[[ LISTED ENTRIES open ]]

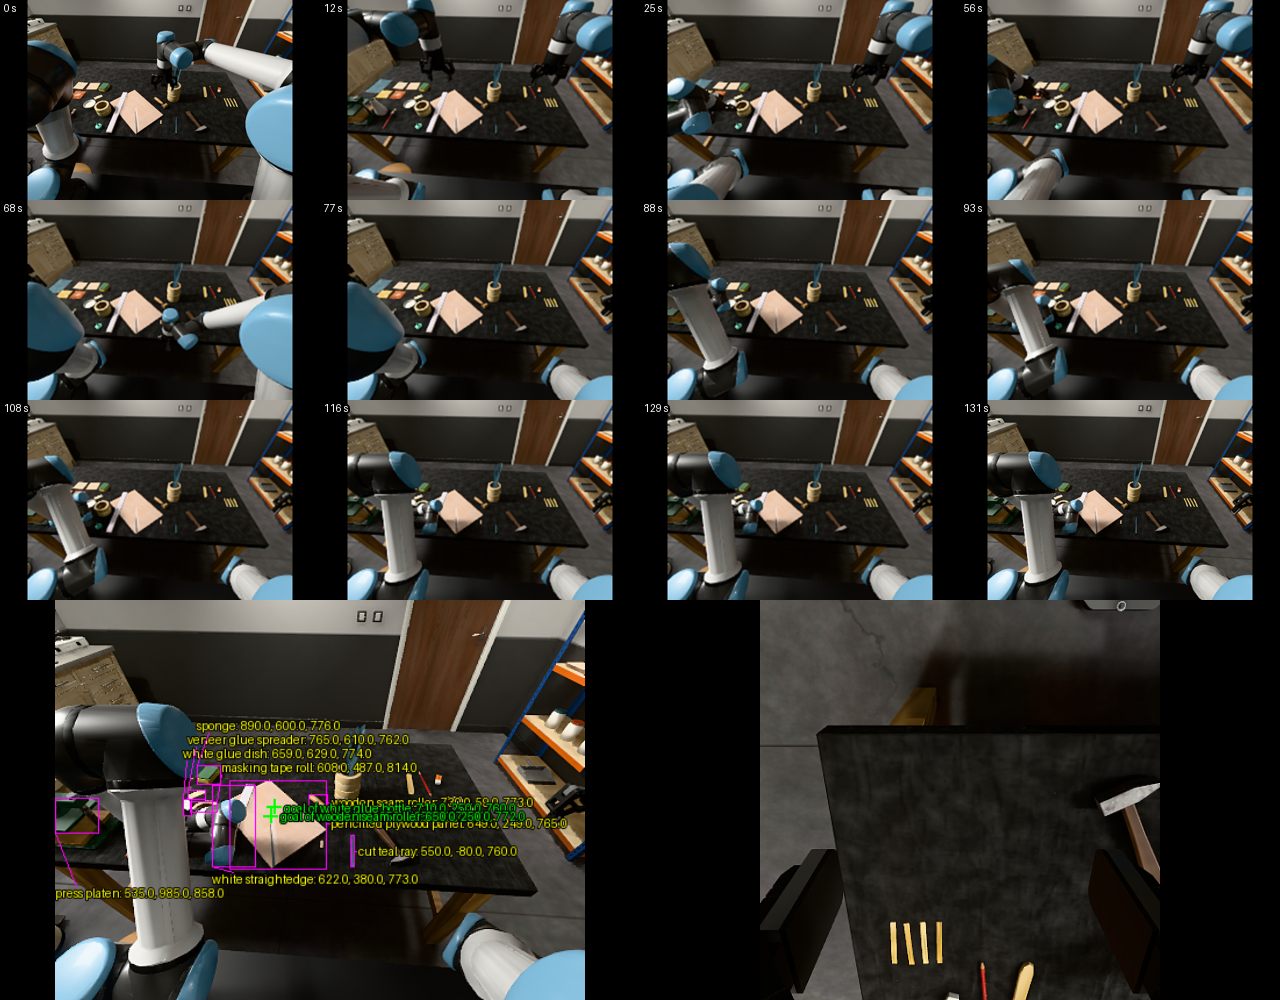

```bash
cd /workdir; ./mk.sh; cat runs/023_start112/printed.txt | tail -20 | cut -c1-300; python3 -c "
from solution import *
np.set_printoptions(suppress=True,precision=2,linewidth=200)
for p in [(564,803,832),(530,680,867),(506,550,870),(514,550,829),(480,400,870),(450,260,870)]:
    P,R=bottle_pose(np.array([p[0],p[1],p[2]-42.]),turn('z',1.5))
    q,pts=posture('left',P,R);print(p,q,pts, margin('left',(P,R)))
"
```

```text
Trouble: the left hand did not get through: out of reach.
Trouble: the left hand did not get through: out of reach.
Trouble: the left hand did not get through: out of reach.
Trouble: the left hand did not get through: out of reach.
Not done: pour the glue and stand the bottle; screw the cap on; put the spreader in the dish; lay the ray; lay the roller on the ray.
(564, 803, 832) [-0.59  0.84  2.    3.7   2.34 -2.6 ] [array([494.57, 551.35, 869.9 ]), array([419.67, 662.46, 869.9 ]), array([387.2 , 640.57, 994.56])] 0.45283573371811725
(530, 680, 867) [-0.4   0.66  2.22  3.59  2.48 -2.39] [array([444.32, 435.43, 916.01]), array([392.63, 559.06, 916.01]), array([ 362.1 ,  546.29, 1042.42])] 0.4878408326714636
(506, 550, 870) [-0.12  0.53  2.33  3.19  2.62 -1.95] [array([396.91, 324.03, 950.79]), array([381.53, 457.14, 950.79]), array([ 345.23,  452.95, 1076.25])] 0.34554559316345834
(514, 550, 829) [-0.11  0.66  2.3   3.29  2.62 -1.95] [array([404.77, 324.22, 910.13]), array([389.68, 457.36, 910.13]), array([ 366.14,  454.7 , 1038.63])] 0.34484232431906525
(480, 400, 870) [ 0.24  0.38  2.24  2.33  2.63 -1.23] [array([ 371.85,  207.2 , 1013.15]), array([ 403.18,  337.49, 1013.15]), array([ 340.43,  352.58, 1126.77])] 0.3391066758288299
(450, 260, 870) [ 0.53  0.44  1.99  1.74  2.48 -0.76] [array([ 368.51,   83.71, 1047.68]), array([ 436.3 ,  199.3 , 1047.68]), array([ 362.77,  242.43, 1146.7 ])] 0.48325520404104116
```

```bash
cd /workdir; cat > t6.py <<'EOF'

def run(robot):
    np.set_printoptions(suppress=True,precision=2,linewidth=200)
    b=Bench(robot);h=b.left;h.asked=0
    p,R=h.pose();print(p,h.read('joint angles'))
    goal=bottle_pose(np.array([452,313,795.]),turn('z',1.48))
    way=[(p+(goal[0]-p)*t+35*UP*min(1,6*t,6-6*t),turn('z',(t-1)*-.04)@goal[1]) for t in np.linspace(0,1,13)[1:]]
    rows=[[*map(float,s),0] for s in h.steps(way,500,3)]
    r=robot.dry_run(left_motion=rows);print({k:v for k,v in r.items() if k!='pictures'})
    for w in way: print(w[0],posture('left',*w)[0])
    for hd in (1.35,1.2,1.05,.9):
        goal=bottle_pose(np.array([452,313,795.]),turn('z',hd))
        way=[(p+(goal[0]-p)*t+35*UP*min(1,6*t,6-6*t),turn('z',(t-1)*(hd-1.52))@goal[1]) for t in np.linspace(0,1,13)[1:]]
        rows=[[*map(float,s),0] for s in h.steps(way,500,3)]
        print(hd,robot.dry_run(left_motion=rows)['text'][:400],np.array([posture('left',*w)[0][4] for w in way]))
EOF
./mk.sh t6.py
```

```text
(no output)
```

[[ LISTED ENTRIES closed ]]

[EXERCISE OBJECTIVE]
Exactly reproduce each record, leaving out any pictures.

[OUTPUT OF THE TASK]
```bash
cd /workdir; ./mk.sh; cat runs/023_start112/printed.txt | tail -20 | cut -c1-300; python3 -c "
from solution import *
np.set_printoptions(suppress=True,precision=2,linewidth=200)
for p in [(564,803,832),(530,680,867),(506,550,870),(514,550,829),(480,400,870),(450,260,870)]:
    P,R=bottle_pose(np.array([p[0],p[1],p[2]-42.]),turn('z',1.5))
    q,pts=posture('left',P,R);print(p,q,pts, margin('left',(P,R)))
"
```

```text
Trouble: the left hand did not get through: out of reach.
Trouble: the left hand did not get through: out of reach.
Trouble: the left hand did not get through: out of reach.
Trouble: the left hand did not get through: out of reach.
Not done: pour the glue and stand the bottle; screw the cap on; put the spreader in the dish; lay the ray; lay the roller on the ray.
(564, 803, 832) [-0.59  0.84  2.    3.7   2.34 -2.6 ] [array([494.57, 551.35, 869.9 ]), array([419.67, 662.46, 869.9 ]), array([387.2 , 640.57, 994.56])] 0.45283573371811725
(530, 680, 867) [-0.4   0.66  2.22  3.59  2.48 -2.39] [array([444.32, 435.43, 916.01]), array([392.63, 559.06, 916.01]), array([ 362.1 ,  546.29, 1042.42])] 0.4878408326714636
(506, 550, 870) [-0.12  0.53  2.33  3.19  2.62 -1.95] [array([396.91, 324.03, 950.79]), array([381.53, 457.14, 950.79]), array([ 345.23,  452.95, 1076.25])] 0.34554559316345834
(514, 550, 829) [-0.11  0.66  2.3   3.29  2.62 -1.95] [array([404.77, 324.22, 910.13]), array([389.68, 457.36, 910.13]), array([ 366.14,  454.7 , 1038.63])] 0.34484232431906525
(480, 400, 870) [ 0.24  0.38  2.24  2.33  2.63 -1.23] [array([ 371.85,  207.2 , 1013.15]), array([ 403.18,  337.49, 1013.15]), array([ 340.43,  352.58, 1126.77])] 0.3391066758288299
(450, 260, 870) [ 0.53  0.44  1.99  1.74  2.48 -0.76] [array([ 368.51,   83.71, 1047.68]), array([ 436.3 ,  199.3 , 1047.68]), array([ 362.77,  242.43, 1146.7 ])] 0.48325520404104116
```

```bash
cd /workdir; cat > t6.py <<'EOF'

def run(robot):
    np.set_printoptions(suppress=True,precision=2,linewidth=200)
    b=Bench(robot);h=b.left;h.asked=0
    p,R=h.pose();print(p,h.read('joint angles'))
    goal=bottle_pose(np.array([452,313,795.]),turn('z',1.48))
    way=[(p+(goal[0]-p)*t+35*UP*min(1,6*t,6-6*t),turn('z',(t-1)*-.04)@goal[1]) for t in np.linspace(0,1,13)[1:]]
    rows=[[*map(float,s),0] for s in h.steps(way,500,3)]
    r=robot.dry_run(left_motion=rows);print({k:v for k,v in r.items() if k!='pictures'})
    for w in way: print(w[0],posture('left',*w)[0])
    for hd in (1.35,1.2,1.05,.9):
        goal=bottle_pose(np.array([452,313,795.]),turn('z',hd))
        way=[(p+(goal[0]-p)*t+35*UP*min(1,6*t,6-6*t),turn('z',(t-1)*(hd-1.52))@goal[1]) for t in np.linspace(0,1,13)[1:]]
        rows=[[*map(float,s),0] for s in h.steps(way,500,3)]
        print(hd,robot.dry_run(left_motion=rows)['text'][:400],np.array([posture('left',*w)[0][4] for w in way]))
EOF
./mk.sh t6.py
```

```text
(no output)
```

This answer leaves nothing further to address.